Les disquaires indépendants se font de plus en plus rares dans les grands centres urbains. En région, leur présence relève carrément de l’exploit. Fredericton au Nouveau-Brunswick bénéficie de la présence de Backstreet Records, la dernière véritable boutique de disques de l’endroit, porté par son gérant, Eric Hill, depuis 20 ans. C’est dans un français impeccable qu’il donne un bref historique de l’entreprise. « Au départ, la boutique de Saint-Jean, dans le sud de la province, a ouvert dans les années 1980 et celle de Fredericton en 1988. À l’époque, les deux étaient la même boutique, mais les opérations étaient effectuées à Saint-Jean. Toutefois, les deux villes sont différentes et ce fonctionnement nous ralentissait. Étant donné que je connaissais bien Fredericton, on s’est mis à séparer les commandes et les paiements. Aujourd’hui, ce sont deux magasins distincts, mis à part quelques échanges effectués entre les boutiques ».
En tant que dernier bastion de la musique indépendante, on est porté à croire immédiatement que Backstreet Records a bénéficié de la disparition des autres boutiques. « Oui et non. C’est bon parce qu’il y a beaucoup plus de gens qui nous recherchent. Par contre, l’absence de concurrents envoie le signal que les gens souhaitent de moins en moins acheter des disques compacts ou des vinyles. Ici, notre clientèle est surtout composée de jeunes, les 30 ans et moins. Il y a quand même des collectionneurs de vinyles, mais les gens achètent leur musique sur Amazon »
Selon Hill, la nature de la ville expliquerait les choix des consommateurs. « C’est une ville de fonctionnaires et beaucoup de gens passent leur temps devant un ordinateur, c’est naturel. Sauf qu’ils n’ont pas l’expérience de venir dans un magasin, parler de musique, ça leur manque et ça se voit dans leurs choix. Ils écoutent les mêmes choses depuis qu’ils ont 16 ans. C’est souvent des gens de 40 ou 50 ans qui achètent du Def Leppard et qui n’ont pas entendu ce qui s’est fait depuis 20 ou 25 ans ». Eric Hill croit que cet aspect distingue encore sa boutique des grandes surfaces. Il espère bénéficier des curieux, surtout avec la disparition des chaînes.

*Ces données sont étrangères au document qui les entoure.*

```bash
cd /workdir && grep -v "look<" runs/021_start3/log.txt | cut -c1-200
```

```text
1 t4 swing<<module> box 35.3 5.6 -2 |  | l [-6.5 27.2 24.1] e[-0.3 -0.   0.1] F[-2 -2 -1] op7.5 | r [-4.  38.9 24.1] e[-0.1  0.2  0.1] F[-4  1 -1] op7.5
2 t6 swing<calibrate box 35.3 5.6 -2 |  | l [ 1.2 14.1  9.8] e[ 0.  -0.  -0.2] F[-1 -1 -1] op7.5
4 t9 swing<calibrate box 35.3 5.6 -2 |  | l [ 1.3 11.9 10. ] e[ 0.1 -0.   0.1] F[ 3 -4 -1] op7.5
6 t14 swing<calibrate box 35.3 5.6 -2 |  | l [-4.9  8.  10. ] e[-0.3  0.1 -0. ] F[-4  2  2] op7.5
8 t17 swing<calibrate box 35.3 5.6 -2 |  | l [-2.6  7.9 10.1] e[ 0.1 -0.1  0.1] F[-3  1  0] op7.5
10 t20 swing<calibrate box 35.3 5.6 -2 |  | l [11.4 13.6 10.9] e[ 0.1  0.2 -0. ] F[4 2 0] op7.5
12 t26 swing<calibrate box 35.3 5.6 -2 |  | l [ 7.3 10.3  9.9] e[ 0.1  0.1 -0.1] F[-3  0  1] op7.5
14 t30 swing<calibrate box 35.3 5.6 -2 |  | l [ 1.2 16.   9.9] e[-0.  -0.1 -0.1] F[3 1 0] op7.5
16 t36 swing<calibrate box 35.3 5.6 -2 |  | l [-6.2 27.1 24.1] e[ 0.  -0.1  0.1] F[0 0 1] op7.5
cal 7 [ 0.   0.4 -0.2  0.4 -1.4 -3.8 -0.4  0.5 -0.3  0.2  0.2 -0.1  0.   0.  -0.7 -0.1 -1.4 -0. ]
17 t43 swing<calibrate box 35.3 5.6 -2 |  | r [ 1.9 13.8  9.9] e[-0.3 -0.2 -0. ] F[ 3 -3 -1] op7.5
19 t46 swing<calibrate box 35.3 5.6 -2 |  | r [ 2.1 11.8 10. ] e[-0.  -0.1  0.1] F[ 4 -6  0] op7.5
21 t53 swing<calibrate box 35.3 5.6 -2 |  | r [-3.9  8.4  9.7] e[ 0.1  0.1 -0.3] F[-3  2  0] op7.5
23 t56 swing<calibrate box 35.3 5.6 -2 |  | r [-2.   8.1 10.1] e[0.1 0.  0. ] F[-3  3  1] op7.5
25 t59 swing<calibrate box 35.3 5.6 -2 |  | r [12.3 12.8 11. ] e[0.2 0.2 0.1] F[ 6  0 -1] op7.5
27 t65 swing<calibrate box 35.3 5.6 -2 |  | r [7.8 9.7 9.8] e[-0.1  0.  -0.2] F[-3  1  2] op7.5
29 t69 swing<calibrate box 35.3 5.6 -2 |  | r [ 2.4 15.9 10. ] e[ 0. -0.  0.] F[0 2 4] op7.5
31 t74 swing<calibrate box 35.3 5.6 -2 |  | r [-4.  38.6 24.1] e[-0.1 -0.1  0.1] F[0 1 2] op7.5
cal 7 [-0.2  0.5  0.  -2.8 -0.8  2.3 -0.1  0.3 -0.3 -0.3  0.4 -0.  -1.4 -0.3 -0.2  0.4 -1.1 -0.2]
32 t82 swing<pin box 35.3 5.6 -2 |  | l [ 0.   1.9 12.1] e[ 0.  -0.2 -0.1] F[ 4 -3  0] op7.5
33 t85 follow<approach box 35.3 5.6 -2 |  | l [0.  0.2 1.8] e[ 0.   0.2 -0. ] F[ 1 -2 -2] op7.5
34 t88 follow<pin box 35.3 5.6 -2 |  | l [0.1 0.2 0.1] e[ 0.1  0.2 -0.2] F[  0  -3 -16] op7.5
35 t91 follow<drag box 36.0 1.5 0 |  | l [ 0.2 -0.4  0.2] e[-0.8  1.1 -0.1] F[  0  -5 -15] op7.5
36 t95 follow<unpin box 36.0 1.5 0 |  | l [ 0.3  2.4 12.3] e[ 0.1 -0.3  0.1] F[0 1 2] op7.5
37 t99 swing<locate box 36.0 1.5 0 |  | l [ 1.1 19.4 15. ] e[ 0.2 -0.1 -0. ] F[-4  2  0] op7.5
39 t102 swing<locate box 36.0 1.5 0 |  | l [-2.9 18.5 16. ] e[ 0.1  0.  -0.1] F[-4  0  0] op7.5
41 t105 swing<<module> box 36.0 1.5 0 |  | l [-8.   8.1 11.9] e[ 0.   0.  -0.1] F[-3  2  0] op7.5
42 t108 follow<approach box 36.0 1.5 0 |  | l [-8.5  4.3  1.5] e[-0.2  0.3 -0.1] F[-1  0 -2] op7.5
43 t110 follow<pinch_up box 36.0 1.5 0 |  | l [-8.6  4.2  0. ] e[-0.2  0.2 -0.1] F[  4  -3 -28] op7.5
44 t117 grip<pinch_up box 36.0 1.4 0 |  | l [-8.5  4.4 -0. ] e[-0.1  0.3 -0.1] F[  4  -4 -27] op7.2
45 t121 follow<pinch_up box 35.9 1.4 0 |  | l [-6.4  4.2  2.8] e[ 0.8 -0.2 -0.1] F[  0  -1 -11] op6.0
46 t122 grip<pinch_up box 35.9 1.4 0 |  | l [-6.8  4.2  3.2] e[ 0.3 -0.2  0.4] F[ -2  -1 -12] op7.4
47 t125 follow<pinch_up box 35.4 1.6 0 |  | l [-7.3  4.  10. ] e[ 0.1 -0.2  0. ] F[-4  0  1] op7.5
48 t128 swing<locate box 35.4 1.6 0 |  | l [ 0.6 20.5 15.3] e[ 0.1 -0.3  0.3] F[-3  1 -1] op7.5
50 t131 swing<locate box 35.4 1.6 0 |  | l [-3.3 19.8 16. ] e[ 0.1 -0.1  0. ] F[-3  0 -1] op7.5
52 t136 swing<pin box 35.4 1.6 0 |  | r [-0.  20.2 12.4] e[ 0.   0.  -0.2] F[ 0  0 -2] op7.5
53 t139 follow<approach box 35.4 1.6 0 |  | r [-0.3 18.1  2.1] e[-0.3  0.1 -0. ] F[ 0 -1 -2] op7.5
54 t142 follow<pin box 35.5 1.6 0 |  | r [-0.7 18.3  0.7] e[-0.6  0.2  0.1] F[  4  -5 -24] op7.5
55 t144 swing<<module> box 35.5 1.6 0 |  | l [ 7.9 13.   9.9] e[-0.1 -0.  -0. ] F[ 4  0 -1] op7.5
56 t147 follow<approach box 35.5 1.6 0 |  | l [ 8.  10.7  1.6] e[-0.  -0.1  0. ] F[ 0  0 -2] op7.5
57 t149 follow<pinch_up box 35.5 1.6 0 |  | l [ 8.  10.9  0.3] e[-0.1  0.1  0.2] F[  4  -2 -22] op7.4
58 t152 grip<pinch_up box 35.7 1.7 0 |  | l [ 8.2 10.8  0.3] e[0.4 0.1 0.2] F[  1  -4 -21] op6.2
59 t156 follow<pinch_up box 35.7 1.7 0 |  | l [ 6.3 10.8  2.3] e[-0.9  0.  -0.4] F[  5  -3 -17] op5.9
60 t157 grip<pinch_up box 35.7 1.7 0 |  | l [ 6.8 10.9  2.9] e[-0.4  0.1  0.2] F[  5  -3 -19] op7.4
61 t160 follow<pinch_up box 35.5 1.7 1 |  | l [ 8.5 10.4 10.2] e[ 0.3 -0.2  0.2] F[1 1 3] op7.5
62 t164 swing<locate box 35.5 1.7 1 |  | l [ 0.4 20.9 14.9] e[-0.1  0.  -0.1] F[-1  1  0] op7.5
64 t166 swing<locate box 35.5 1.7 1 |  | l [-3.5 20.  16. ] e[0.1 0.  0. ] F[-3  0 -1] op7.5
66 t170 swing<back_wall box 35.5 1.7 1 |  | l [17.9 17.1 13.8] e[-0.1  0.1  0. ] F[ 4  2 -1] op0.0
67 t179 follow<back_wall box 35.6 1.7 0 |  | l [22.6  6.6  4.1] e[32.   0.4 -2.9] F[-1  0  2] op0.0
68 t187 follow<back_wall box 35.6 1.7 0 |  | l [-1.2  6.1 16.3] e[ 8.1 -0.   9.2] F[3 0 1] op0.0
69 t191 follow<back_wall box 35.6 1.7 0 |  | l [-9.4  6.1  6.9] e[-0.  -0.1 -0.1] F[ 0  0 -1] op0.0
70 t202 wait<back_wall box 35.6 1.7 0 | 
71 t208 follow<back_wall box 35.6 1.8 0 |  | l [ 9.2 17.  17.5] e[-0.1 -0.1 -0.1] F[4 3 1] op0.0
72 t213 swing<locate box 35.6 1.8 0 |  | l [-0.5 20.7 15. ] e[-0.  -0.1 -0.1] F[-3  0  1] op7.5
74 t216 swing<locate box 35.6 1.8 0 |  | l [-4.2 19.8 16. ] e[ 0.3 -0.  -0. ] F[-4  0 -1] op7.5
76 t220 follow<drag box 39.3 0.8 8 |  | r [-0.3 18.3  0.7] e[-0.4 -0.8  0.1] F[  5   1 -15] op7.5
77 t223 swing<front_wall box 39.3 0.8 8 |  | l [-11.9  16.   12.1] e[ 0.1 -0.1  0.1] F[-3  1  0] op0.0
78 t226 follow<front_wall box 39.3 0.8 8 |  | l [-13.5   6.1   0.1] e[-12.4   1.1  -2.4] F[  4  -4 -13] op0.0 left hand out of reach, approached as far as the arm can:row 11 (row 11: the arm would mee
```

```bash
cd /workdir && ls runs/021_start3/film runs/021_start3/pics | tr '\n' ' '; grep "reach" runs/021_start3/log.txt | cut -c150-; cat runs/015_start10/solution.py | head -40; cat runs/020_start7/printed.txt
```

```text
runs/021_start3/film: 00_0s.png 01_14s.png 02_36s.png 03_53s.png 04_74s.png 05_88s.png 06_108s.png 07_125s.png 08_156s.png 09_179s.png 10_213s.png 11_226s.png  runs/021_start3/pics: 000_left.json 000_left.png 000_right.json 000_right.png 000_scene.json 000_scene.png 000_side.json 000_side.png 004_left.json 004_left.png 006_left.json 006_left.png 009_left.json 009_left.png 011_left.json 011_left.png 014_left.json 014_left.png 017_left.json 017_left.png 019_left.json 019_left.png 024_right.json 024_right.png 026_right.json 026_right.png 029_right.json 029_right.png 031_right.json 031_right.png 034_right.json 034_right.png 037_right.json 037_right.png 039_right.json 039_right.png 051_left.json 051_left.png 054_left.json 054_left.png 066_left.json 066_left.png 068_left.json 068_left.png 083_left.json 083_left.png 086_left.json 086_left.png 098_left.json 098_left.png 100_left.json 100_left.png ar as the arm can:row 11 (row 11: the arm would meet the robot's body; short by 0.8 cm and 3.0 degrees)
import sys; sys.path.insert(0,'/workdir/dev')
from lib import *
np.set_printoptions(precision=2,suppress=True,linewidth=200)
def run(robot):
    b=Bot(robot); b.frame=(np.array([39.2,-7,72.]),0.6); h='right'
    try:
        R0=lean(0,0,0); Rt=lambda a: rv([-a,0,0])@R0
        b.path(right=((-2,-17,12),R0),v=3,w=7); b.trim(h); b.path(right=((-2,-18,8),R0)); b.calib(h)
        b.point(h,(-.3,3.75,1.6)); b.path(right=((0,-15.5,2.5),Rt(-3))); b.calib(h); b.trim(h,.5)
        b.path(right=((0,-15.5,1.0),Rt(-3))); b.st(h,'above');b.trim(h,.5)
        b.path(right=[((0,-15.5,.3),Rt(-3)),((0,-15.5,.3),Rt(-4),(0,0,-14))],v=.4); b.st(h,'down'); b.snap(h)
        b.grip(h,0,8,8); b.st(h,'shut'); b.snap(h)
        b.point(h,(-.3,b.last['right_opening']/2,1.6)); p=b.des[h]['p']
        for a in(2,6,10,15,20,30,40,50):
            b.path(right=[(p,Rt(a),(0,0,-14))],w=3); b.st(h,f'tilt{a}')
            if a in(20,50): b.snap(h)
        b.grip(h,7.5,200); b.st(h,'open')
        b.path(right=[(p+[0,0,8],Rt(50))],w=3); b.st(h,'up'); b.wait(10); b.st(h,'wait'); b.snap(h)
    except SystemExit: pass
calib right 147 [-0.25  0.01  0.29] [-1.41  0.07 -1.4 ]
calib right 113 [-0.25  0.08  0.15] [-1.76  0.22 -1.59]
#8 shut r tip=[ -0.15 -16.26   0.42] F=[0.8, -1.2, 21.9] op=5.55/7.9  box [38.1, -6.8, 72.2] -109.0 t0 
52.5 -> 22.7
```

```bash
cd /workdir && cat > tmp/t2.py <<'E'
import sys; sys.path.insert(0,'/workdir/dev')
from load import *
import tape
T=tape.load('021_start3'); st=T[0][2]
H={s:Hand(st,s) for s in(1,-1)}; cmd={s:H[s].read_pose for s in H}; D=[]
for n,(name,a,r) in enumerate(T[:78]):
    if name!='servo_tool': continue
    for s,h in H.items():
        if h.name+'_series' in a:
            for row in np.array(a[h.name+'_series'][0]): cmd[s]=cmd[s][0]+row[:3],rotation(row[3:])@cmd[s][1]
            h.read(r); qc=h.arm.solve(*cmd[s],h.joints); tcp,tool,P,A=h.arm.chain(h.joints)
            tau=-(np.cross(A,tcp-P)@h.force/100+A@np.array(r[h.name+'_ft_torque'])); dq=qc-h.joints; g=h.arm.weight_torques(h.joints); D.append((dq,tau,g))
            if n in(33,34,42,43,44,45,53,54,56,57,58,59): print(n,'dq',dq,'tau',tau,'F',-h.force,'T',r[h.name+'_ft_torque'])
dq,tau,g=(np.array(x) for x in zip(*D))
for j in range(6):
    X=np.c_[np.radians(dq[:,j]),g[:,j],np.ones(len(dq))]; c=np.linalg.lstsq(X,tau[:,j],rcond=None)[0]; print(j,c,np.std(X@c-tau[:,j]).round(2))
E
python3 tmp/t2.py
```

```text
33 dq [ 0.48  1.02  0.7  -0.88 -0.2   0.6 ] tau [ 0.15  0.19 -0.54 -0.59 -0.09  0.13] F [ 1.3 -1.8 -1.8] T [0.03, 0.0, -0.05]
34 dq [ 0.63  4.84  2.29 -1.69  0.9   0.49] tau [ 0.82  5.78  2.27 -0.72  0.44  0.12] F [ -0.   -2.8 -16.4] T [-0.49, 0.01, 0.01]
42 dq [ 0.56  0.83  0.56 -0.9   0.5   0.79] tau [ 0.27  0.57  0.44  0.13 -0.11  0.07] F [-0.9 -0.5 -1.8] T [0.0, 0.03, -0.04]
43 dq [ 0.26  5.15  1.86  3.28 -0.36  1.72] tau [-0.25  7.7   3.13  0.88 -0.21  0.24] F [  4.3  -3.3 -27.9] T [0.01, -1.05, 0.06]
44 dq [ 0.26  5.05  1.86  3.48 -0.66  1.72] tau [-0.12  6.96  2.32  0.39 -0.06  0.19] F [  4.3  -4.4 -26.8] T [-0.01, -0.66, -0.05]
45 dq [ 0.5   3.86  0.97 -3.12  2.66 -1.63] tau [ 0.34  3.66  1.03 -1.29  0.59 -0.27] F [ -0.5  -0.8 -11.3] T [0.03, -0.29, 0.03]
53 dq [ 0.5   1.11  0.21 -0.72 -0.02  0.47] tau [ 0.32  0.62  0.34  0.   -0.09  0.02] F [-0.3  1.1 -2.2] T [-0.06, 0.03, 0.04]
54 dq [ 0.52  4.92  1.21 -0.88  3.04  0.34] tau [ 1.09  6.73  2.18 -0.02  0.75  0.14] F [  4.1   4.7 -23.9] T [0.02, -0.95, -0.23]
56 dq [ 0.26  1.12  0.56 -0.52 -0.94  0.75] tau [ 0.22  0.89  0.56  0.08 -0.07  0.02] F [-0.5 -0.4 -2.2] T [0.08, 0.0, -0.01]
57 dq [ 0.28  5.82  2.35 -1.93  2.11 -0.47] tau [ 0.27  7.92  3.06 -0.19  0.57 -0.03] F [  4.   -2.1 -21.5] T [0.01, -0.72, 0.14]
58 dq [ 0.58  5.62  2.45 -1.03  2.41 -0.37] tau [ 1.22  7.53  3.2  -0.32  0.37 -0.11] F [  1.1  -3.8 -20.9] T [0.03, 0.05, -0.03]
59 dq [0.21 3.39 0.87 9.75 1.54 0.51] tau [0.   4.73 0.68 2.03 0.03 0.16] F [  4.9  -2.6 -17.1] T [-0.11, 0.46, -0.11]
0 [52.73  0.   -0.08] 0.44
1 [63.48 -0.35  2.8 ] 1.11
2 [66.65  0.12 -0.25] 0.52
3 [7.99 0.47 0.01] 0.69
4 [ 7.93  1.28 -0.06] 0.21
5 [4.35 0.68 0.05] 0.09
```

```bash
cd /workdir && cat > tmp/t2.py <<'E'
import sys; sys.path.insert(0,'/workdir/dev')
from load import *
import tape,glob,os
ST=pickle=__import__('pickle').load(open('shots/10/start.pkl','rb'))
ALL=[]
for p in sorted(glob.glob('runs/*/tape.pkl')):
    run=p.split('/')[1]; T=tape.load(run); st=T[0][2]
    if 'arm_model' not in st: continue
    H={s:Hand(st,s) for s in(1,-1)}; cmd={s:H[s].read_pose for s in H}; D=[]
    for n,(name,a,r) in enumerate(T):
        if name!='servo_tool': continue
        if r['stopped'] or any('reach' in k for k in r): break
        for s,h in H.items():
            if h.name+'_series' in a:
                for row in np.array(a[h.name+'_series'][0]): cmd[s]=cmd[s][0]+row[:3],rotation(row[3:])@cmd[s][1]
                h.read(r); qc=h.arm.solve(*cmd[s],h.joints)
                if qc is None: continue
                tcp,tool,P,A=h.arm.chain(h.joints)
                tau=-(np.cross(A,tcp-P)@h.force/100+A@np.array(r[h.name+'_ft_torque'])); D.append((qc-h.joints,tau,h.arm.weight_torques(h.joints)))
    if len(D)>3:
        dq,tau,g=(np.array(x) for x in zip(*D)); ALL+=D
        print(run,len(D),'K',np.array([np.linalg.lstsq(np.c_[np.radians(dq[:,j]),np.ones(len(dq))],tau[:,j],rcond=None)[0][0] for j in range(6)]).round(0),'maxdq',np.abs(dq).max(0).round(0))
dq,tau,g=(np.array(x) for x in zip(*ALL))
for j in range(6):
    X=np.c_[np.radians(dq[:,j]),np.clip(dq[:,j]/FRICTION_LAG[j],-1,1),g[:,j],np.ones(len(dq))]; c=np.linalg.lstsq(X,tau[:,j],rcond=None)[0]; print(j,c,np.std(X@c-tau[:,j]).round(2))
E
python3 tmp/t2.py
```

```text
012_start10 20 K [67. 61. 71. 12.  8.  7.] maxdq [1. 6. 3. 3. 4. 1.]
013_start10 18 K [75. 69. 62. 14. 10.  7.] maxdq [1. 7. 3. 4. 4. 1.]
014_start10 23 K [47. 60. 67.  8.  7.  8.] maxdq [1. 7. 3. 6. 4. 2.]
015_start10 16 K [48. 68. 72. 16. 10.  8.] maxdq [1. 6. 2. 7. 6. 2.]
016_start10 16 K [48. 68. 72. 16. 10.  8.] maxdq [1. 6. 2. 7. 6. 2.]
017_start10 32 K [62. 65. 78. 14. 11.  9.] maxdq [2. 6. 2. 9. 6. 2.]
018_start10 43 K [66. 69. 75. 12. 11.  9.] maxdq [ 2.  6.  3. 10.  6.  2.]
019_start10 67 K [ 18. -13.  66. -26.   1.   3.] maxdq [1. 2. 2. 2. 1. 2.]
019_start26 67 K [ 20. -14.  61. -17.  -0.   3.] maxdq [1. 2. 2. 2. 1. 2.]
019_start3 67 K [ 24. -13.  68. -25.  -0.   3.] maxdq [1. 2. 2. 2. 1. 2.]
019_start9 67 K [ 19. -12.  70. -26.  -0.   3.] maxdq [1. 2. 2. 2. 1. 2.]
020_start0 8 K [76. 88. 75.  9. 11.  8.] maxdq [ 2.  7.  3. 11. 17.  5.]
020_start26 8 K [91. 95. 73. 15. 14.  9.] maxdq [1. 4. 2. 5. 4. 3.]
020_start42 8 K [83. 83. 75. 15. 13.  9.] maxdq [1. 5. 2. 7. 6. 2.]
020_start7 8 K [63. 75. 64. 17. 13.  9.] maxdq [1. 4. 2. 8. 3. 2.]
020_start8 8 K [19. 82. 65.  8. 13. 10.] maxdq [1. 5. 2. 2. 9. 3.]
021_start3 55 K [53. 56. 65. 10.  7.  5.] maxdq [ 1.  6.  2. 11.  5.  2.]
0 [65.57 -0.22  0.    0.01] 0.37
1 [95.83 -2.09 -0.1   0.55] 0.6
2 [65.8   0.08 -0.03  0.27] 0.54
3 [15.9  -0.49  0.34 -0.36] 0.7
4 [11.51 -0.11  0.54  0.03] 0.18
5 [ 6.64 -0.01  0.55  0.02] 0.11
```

Au lieu de s’essouffler, le marché cible de Backstreet Records se précise. « Le vinyle occupe de plus en plus d’espace sur le marché. Il y a des jeunes de 15 à 25 ans qui n’ont jamais acheté des disques compacts qui achètent de la musique en format physique au lieu de se contenter des alternatives numériques. Ils viennent ici et ils recherchent des vinyles, que ce soit de la musique moderne ou du rock classique des années 60 et 70 ».
Cette évolution serait due à la démocratisation du vinyle. « L’industrie en profite. Sub Pop imprime des disques vinyles depuis leurs débuts et ils ont toujours été à prix abordable. The Black Keys, représenté par Nonesuch Records, une division de Warner Music, lance un vinyle au prix bien plus élevé. Il y a encore ces deux extrêmes ; les petits joueurs sont conscients de ce que les gens peuvent se permettre avec leur budget tandis que les grosses compagnies veulent faire de l’argent dans un court laps de temps, un peu comme lorsque le CD est arrivé. Ils ont tenté de les vendre de 25 à 30 $ pour ensuite les baisser, mais les gens se sont aperçu que si ça coûte 1.50 $ à fabriquer, pourquoi payer 2000 fois le prix ».
Backstreet Records est situé au 384, Queen Street, au centre-ville de Fredericton.